Sangat banyak apresiasi dari yang hadir malam itu, dan akan menjadi catatan penting bagi Suradi selaku penulis novel IJH, sehingga tak heran jika ia mengatakan, “saya tidak membayakan seperti ini, sungguh sangat beragam dan antusiasnya apresiasi dari semua yang hadir, dan itu saya terima sebagai sesuatu yang positif", tuturnya dalam nada sangat bersemangat, walau banyak kritikan dengan argumen yang agak keras.
Bustam Basir Maras yang malam itu juga hadir, adalah salah seorang penulis yang banyak berkutat dengan cuaca kreatif Yogyakarta juga mencoba mengapresiasi novel ini, dan mengatakan, “memang benar pengarang harus berusaha semakin berjarak dan tidak terus mendampingi tokoh di dalam novel hingga akhir, ini memang agak hiperrealitas yang loncatannya cukup luar biasa, kenapa kok tiba tiba dalam novel ini lelakinya menjadi pejuang Islam Moro di Philipina?", Kata Bustam, yang malam itu sengaja singgah di Tinambung dalam perjalanannya pulang ke Malunda.
Darmansyah yang banyak mengafreasiasi karya itu sebagai karya sastra yang penting dibaca oleh para politisi, dalam acara itu juga tampak dihadiri mereka yang selama ini secara serius bekerja dan bergiat dalam dunia kesenian dan kebudayaan, mulai dari Bakri Latief, Rifai Husdar, Ishak Jenggot, Muhammad Munir, Nurdin Hamma, Amru Sadong, Muhammad Ridwan Alimuddin, Asri Abdullah, Udin Majuddin, Abed el Mubarak, Tammalele, Muhammad Aslam, Syuman Saeha, Adil Tambono, Ahmad Asdi, Wildan S Baso dan beberapa penggiat dunia pencerahan dari Kecamatan Balanipa dan Tinambung.
Menariknya, diskusi tidak berkurang temponya, semakin malam tampaknya semakin kencang dan kian alot.

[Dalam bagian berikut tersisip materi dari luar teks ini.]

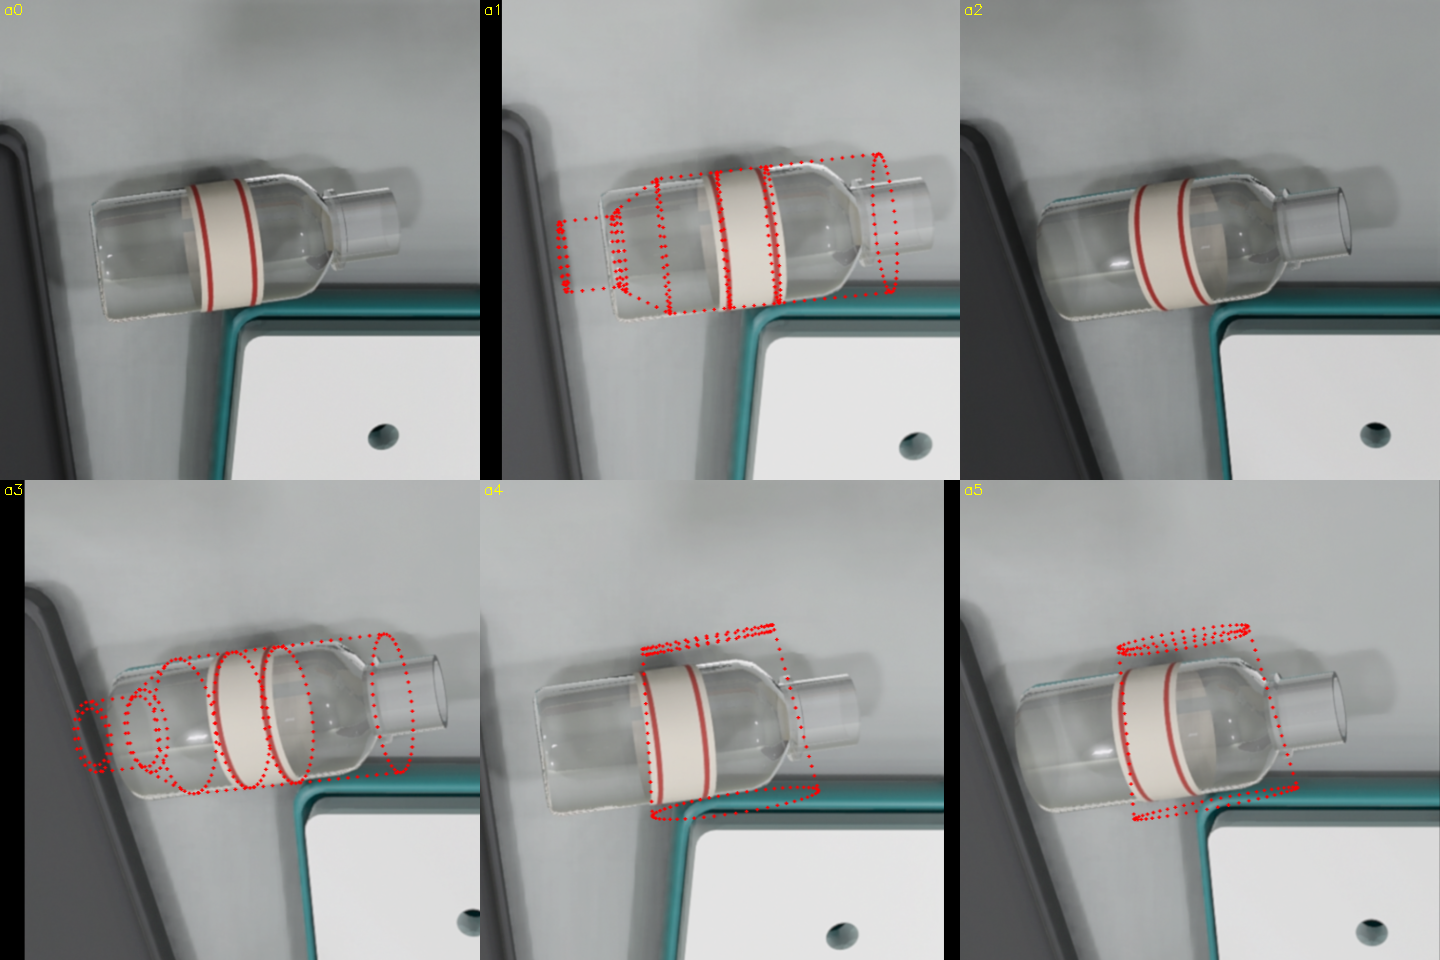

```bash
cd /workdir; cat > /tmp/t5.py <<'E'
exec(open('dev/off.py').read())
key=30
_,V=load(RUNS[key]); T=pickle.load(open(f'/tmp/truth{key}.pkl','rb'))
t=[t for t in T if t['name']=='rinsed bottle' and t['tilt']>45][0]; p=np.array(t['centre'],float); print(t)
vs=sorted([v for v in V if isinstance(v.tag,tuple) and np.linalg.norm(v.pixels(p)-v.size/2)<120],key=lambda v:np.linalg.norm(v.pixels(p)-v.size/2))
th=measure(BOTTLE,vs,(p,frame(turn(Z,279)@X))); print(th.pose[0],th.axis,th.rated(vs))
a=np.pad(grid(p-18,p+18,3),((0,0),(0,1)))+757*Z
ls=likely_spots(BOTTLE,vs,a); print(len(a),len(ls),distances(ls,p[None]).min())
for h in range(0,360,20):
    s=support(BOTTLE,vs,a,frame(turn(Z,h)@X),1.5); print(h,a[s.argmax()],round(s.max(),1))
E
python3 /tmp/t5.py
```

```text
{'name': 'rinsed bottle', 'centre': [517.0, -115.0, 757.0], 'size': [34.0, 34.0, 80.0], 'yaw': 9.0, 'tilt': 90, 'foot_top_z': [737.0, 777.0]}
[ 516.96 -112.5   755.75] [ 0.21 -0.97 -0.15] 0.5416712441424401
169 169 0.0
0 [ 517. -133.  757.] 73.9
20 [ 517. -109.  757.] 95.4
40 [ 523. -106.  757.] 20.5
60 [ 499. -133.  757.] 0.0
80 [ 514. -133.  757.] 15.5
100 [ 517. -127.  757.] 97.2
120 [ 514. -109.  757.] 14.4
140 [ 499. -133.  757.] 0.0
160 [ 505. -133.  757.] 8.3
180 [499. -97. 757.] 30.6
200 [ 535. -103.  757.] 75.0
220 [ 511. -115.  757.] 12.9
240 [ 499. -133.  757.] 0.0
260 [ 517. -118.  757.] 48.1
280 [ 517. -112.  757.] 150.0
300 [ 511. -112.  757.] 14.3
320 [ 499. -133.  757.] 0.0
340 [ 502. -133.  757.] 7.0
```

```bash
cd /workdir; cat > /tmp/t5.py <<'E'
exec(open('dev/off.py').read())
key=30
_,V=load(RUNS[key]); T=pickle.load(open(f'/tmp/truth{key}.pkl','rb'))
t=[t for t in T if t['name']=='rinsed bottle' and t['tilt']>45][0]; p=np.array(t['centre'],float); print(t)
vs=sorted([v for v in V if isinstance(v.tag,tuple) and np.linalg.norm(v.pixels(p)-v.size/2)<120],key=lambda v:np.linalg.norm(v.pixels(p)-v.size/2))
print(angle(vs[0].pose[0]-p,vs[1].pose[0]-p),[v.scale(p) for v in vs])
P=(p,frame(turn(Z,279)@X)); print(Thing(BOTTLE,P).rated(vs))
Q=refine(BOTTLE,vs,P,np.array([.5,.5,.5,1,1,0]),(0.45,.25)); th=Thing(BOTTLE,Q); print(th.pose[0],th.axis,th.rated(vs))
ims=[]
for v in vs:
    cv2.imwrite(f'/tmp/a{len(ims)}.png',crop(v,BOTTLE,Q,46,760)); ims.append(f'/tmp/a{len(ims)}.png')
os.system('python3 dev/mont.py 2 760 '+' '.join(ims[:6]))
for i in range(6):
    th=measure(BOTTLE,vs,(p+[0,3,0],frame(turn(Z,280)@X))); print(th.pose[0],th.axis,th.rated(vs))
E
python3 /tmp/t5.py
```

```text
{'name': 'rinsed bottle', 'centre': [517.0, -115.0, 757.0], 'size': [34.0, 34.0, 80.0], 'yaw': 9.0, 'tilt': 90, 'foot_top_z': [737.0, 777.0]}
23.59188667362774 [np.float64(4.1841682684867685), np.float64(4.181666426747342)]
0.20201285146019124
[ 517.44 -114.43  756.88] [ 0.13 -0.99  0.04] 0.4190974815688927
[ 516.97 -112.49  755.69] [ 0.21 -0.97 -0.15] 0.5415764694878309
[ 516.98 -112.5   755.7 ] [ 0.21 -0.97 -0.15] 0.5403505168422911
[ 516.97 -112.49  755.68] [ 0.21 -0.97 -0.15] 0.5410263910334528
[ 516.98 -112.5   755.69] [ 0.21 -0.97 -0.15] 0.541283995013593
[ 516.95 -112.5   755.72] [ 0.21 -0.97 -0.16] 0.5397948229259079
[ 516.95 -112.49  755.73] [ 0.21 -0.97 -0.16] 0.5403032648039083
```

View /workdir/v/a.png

Moderator cukup bekerja keras untuk mengurai dan memetakan konteks dari apresiasi yang hadir malam itu. Setelah dianggap sudah terlalu larut, maka saatnya memberi kesimpulan dari alur diskusi tersebut. Setelah itu acara bedah novel secara resemi ditutup dengan mengucapkan hamdala bersama-sama. Semua perserta diskusi lalu saling bersalaman dan melanjutkan duduk santai di halaman Uwake Foundation milik Muhammad Rahmat Muhtar, sembari sesekali berkelakar dan tertawa bersama. Malam semakin lanjut, satu persatu kembali kerumah masing-masing.